Interview

BackRoad Gee: Rising above the hardship

The fast-rising MC on mixing up genre, collaborating with Burna Boy, and why "we’ve gotta go through the struggle with a smiley face"

Beyond repeating the same, single word, BackRoad Gee is cagey on what’s in his diary for 2021. It’s perhaps understandable: with the pandemic having upended the music world, he finds himself in a position different to that faced by artists who had major ambitions for last year, many of whom were stuck in a kind of purgatory, best-laid plans put on hold, and then torn up. Gee, on the other hand, went ahead and released his latest EP – the explosive, seven-track Mukta vs Muktaand watched it meet with rave reviews, as some critics suggested that he seemed to be rearranging the very fabric of grime. 

He then went on to work with a real hero of his, Burna Boy, after the Nigerian reached out to him personally, something he still sounds as if he’s having trouble believing (the proof is in the pudding, though, in a thumping rework of WizKid’s ‘Ginger’ that the pair put together).

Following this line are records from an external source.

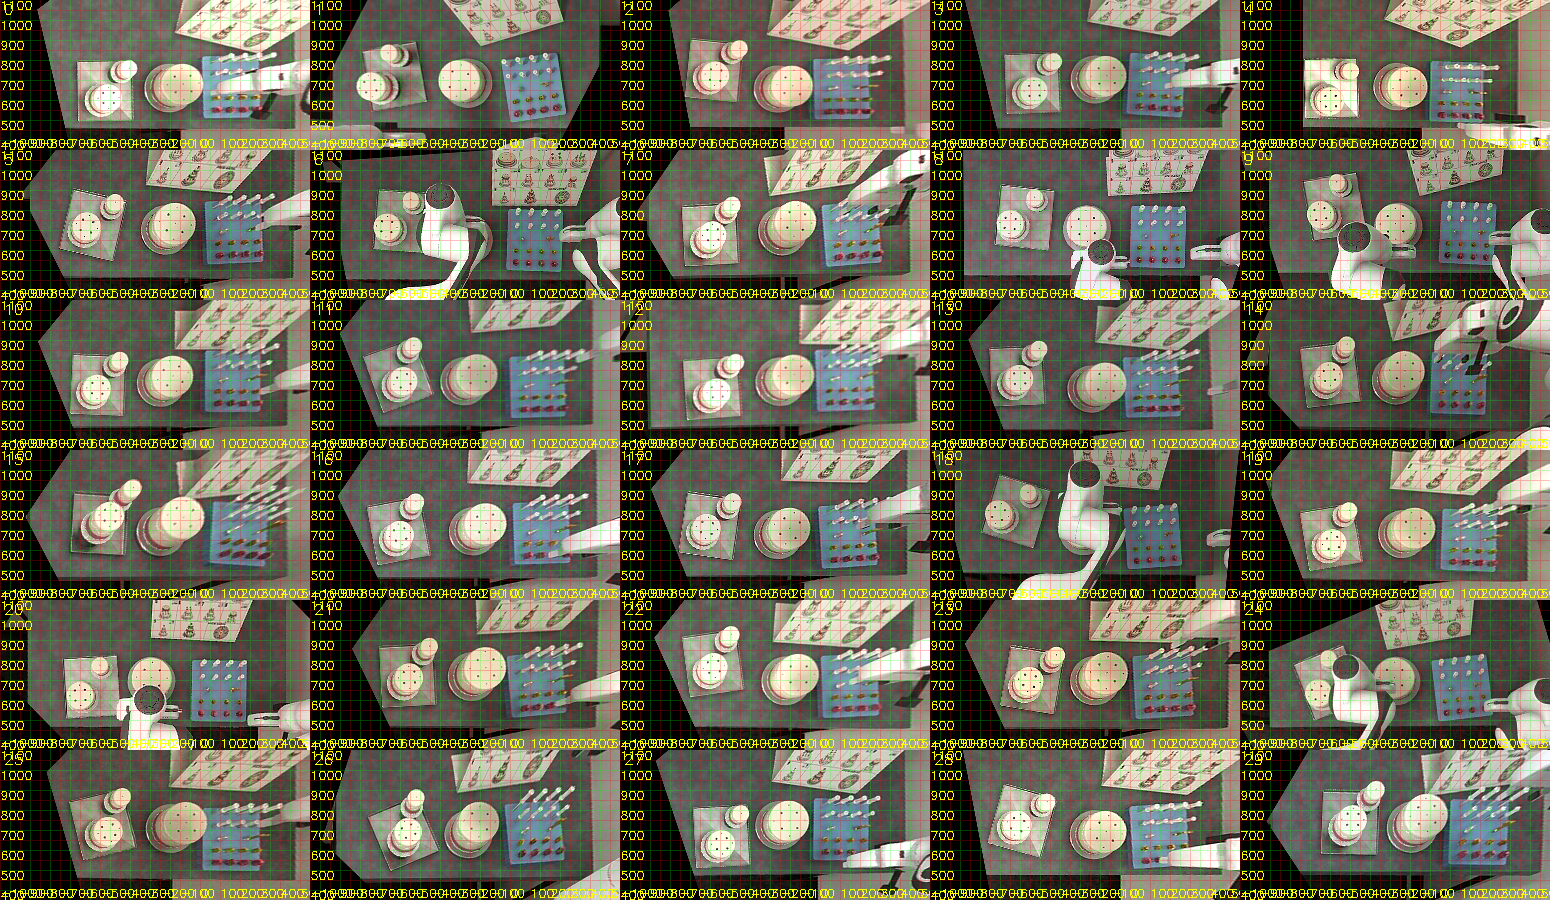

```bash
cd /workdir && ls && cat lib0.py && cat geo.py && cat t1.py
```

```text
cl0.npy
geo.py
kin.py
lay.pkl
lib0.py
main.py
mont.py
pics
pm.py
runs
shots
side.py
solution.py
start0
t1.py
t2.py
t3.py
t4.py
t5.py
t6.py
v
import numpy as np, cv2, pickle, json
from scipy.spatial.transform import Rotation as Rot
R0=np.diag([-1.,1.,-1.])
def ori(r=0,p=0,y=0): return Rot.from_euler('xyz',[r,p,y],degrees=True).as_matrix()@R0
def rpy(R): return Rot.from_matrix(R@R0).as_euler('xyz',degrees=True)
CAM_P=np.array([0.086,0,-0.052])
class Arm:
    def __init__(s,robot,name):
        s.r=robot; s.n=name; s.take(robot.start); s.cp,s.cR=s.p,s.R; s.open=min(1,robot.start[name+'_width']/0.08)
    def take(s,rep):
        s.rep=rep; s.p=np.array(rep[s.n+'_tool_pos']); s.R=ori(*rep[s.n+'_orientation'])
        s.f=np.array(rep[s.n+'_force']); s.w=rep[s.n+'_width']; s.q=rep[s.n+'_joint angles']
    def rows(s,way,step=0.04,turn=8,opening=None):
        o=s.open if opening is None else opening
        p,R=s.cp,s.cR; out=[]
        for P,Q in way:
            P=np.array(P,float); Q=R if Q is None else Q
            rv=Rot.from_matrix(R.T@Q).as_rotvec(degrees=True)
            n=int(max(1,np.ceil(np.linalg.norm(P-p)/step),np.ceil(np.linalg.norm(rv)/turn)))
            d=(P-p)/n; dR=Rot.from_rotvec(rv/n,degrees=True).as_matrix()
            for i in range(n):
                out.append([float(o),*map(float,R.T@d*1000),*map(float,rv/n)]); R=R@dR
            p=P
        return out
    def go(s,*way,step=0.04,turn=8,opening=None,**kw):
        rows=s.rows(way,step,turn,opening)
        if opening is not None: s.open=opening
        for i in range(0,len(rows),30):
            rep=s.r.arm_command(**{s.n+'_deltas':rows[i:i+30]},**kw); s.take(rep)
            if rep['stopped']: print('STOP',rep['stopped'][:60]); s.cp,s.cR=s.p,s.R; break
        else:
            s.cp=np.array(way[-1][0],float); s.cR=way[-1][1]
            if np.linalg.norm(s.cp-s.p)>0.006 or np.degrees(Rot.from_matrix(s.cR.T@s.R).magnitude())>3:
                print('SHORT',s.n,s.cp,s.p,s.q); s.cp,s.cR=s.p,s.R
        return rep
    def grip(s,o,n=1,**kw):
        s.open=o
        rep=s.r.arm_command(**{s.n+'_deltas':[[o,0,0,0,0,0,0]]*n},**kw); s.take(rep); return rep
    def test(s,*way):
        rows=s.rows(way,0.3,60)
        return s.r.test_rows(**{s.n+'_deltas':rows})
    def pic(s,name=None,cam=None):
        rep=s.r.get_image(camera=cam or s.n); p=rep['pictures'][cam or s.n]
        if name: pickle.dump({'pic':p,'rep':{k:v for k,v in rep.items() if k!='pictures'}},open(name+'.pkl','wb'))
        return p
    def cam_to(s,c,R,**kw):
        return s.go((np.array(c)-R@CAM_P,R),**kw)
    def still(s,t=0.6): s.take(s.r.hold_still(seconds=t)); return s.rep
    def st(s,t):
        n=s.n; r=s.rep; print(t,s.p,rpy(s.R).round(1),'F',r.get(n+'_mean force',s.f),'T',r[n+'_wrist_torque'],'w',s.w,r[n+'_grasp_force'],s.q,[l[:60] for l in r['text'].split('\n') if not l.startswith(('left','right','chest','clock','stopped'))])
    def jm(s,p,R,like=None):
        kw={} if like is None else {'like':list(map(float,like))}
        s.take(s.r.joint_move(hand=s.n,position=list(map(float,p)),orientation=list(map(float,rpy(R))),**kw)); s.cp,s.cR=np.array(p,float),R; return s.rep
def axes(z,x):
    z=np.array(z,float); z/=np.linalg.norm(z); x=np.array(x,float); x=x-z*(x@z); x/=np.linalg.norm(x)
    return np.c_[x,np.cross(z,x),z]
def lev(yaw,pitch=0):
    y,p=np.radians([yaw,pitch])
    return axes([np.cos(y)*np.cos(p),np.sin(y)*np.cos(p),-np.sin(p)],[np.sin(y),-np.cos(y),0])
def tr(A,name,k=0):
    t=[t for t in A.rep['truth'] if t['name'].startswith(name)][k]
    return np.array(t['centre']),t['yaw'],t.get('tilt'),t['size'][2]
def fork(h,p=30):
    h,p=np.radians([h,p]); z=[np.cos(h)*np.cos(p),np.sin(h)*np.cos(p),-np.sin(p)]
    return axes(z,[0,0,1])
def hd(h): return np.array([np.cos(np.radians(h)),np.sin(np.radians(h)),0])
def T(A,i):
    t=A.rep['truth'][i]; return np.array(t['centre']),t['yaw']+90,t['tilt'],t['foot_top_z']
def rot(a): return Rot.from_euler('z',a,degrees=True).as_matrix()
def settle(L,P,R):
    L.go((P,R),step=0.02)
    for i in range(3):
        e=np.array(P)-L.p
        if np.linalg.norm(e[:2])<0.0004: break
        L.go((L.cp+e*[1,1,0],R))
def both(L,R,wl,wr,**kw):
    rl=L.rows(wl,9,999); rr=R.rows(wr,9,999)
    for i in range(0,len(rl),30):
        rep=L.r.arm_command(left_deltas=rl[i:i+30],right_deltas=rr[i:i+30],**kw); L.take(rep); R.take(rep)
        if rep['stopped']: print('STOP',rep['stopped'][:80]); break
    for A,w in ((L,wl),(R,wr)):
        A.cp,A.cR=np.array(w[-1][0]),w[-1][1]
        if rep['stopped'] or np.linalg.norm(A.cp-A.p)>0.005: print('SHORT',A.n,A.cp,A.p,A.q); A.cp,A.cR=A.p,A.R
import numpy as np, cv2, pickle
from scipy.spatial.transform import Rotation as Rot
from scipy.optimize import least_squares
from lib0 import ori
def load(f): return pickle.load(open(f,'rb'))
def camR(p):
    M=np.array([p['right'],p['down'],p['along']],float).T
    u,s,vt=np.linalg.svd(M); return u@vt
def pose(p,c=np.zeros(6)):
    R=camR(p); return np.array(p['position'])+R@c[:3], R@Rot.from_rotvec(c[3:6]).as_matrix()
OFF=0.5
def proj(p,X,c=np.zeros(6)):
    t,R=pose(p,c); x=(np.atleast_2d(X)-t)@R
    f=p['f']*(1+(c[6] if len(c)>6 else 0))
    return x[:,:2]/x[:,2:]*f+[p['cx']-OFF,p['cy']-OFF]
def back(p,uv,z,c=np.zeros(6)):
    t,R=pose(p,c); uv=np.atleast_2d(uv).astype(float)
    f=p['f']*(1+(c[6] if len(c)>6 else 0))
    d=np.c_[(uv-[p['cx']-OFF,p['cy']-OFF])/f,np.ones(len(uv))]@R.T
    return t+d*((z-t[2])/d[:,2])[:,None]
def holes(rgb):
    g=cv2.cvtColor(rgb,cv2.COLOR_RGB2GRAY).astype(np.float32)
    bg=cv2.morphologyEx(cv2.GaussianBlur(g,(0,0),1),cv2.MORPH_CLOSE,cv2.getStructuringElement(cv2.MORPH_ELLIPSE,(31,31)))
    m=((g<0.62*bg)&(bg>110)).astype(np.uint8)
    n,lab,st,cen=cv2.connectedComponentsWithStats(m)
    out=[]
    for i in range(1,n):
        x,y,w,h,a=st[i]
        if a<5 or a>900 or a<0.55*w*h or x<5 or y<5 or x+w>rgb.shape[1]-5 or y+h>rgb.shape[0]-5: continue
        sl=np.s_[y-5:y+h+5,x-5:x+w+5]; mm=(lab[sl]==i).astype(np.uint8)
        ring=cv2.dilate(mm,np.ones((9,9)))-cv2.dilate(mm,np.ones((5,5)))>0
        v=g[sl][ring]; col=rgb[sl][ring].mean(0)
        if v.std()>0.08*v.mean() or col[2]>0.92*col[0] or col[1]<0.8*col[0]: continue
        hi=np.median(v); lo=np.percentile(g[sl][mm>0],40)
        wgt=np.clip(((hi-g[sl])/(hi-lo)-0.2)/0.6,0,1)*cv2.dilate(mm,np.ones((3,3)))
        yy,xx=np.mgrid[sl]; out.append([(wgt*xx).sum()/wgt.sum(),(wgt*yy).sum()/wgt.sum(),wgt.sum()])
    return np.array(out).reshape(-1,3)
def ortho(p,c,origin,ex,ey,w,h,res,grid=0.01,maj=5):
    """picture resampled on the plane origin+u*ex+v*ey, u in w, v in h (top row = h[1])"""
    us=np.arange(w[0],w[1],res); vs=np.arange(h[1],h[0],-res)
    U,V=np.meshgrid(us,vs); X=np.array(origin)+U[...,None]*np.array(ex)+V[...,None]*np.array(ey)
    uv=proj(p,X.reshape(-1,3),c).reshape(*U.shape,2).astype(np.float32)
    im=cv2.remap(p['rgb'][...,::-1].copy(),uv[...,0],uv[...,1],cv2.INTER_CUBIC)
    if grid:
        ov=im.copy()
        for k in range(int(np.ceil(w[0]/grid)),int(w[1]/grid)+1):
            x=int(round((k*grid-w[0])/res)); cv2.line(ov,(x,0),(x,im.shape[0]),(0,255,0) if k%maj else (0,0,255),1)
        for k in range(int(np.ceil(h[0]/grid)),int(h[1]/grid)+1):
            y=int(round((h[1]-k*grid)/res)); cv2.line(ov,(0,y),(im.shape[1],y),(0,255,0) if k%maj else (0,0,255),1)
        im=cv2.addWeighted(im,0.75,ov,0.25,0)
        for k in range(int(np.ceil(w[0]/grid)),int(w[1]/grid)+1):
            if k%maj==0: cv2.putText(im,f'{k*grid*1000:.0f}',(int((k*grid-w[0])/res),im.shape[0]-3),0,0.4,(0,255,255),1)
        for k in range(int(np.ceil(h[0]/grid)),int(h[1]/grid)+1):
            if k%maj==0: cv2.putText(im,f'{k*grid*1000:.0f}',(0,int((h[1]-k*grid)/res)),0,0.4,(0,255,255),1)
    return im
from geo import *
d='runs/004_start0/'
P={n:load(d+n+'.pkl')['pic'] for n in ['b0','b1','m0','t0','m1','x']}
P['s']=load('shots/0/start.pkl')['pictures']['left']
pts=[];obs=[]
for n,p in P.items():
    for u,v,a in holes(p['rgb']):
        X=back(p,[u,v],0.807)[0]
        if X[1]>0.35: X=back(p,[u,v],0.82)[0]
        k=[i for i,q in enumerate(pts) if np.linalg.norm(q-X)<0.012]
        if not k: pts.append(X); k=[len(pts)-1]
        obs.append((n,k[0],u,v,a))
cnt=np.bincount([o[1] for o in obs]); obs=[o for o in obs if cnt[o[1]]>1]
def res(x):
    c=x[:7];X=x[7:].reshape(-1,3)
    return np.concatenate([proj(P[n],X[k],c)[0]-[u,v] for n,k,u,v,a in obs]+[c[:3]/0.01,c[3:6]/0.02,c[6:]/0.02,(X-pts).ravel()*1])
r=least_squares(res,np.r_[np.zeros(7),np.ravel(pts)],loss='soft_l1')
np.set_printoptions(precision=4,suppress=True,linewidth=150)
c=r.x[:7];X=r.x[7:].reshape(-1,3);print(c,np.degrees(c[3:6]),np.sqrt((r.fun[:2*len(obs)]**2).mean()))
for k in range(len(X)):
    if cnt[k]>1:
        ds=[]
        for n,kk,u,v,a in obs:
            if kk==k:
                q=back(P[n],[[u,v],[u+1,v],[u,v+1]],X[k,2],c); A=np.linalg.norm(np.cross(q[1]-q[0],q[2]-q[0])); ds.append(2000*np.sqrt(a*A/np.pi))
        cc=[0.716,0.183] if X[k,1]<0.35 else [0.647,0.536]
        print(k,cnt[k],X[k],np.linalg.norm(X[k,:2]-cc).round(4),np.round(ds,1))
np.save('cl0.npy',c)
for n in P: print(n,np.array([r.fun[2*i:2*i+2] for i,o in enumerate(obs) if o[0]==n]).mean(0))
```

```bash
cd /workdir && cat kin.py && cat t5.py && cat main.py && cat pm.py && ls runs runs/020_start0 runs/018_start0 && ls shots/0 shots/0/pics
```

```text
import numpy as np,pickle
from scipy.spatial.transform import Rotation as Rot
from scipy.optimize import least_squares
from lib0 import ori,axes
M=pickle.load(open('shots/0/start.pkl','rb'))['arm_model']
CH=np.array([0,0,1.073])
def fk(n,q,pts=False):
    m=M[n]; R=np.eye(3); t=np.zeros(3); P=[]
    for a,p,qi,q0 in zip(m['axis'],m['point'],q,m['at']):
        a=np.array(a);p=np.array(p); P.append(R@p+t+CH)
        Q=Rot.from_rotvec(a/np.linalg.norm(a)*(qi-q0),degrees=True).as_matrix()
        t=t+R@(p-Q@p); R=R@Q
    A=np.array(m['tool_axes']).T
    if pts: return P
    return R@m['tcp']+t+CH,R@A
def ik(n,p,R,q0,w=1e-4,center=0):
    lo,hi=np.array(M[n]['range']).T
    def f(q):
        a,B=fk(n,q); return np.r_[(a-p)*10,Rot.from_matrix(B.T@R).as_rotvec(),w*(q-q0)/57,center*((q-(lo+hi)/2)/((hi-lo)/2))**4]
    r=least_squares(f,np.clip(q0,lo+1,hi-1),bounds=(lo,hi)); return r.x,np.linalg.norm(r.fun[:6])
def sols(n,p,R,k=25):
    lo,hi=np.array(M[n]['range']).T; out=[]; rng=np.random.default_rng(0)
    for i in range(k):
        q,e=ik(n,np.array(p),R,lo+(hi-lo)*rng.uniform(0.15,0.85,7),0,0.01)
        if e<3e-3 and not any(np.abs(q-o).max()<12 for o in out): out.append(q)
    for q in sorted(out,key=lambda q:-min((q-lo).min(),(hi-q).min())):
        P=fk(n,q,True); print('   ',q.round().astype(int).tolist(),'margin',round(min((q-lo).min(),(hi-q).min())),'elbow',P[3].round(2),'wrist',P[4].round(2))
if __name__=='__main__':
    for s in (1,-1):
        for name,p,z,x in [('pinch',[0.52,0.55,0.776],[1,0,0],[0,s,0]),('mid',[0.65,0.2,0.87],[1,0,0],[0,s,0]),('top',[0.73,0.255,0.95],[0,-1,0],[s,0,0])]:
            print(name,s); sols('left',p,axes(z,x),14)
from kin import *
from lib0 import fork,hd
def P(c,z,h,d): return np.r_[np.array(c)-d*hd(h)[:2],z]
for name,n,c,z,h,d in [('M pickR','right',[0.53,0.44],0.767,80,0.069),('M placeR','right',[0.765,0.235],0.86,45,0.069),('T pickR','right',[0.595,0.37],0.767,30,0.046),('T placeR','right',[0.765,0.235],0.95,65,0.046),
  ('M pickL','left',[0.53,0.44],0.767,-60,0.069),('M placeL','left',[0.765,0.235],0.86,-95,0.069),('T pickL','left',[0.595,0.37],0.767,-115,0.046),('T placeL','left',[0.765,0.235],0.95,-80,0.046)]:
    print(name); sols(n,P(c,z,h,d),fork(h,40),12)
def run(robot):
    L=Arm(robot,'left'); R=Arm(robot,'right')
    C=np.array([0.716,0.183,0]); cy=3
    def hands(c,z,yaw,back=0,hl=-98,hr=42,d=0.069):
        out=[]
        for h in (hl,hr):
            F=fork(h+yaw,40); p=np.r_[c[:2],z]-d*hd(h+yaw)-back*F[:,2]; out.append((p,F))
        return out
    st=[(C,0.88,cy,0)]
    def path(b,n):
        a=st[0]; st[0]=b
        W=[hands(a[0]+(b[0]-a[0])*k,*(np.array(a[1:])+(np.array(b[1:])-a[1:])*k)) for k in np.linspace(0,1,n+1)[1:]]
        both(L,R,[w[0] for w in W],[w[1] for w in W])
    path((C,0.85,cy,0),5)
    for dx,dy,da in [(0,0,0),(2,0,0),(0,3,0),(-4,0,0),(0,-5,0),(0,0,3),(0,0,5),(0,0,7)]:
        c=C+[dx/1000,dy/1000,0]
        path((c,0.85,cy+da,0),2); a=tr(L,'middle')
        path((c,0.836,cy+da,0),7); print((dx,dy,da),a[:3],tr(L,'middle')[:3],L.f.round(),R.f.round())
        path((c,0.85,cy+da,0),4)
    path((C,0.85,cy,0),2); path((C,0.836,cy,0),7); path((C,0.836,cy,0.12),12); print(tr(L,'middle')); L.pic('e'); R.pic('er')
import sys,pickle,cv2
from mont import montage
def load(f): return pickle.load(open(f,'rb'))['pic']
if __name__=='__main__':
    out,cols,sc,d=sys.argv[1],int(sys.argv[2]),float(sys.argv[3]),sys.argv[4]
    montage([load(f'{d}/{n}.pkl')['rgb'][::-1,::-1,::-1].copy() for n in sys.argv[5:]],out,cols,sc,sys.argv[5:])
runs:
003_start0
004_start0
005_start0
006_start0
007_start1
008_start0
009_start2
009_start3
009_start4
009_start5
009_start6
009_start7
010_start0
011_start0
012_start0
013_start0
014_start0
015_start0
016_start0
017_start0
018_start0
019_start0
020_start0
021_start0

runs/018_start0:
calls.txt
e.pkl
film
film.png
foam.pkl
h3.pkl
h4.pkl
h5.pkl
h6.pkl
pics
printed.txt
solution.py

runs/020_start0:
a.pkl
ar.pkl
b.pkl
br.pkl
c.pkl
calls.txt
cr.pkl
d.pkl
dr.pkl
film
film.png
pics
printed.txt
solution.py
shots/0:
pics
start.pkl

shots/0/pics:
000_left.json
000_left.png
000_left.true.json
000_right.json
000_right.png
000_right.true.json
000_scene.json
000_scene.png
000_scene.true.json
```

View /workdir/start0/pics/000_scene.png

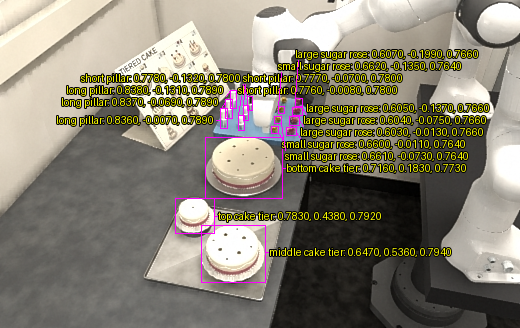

As the year has turned, he’s watched as his close friend and collaborator Pa Salieu come out on top of the BBC’s Sound of 2021 poll. And yet, in a country still ravaged by coronavirus, it’s hard to see too far ahead.

Which is why he keeps his forecast brief. “Greatness, man,” is the verdict as he lights his second joint of our Zoom call. “Greatness.” That’s precisely what he’s had in mind for himself ever since he began to take the prospect of a career in music seriously; he’s cleaved closely to a vision that places artistic success higher in importance than its commercial counterpart. “From the beginning, the whole time I’ve been coming up, I’ve always said we had a plan. I’ve stuck to it, and I’m executing it. I just feel like I’m ticking things off as I go.”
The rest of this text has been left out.